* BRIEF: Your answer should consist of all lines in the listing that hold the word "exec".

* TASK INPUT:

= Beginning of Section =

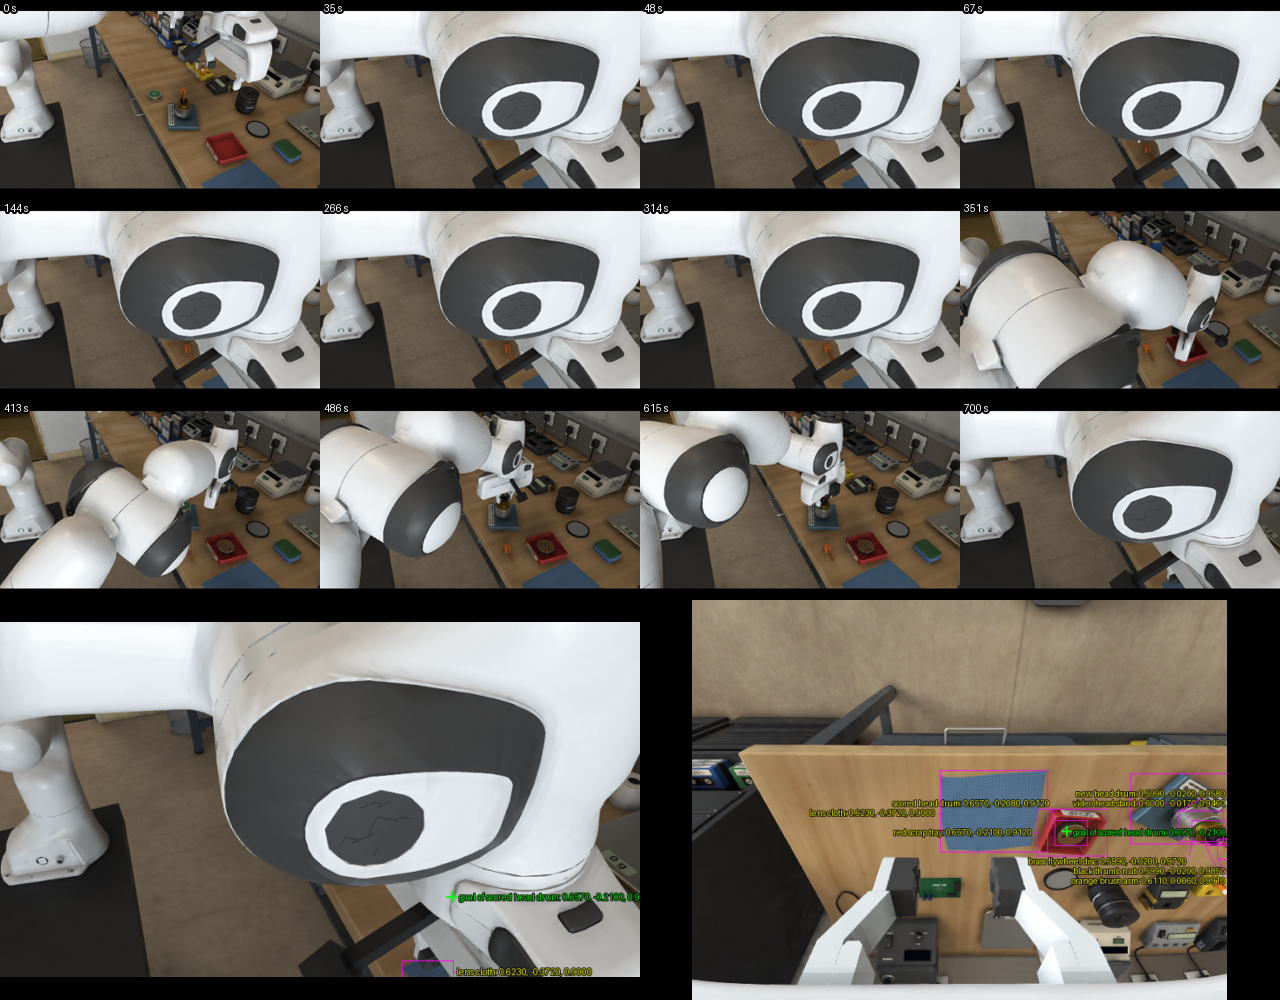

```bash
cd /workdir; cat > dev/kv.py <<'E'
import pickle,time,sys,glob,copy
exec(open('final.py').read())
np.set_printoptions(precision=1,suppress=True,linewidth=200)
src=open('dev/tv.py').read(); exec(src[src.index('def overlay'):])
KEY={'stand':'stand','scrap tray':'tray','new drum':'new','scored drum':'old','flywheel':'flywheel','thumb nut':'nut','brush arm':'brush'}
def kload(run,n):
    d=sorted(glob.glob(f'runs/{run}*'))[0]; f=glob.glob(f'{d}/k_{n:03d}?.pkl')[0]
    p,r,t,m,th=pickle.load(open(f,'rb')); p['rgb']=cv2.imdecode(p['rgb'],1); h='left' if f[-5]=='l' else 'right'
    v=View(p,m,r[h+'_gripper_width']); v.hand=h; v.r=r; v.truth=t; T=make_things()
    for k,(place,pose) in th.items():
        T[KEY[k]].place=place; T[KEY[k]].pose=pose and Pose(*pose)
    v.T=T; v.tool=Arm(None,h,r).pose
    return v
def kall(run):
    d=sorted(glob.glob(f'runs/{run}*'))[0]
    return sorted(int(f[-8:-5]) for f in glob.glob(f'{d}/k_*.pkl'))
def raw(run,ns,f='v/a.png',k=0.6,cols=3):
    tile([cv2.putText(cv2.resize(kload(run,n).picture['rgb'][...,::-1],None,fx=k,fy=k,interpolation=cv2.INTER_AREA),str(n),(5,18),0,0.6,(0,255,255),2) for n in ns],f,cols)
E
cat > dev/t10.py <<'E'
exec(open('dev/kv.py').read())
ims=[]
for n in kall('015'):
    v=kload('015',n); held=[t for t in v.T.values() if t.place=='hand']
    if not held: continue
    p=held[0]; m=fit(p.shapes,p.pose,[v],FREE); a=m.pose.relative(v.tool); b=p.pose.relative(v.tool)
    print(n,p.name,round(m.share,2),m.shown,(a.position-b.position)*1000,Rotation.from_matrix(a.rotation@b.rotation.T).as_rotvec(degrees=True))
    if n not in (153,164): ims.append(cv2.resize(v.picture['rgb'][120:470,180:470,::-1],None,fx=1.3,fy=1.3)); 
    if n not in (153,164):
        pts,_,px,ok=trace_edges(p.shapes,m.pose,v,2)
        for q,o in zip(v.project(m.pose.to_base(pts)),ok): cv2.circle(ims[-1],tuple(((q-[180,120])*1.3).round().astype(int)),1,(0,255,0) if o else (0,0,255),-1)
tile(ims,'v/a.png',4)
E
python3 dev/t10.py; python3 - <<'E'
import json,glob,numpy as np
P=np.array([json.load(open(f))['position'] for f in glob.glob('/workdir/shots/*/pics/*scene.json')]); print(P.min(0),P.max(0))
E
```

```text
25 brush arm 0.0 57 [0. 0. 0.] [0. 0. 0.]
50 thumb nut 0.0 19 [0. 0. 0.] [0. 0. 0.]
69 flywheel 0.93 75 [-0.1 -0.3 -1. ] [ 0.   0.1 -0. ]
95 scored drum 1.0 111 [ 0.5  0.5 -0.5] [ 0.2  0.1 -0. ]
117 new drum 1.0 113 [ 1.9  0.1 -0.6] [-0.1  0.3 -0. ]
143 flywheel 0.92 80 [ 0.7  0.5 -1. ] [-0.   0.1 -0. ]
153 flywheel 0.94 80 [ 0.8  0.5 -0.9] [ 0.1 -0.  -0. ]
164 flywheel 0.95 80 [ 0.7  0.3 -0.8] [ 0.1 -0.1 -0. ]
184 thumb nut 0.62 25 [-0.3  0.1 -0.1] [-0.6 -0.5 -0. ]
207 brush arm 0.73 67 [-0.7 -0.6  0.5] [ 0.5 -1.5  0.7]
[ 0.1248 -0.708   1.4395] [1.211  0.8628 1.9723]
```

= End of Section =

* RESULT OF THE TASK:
exec(open('final.py').read())
src=open('dev/tv.py').read(); exec(src[src.index('def overlay'):])
exec(open('dev/kv.py').read())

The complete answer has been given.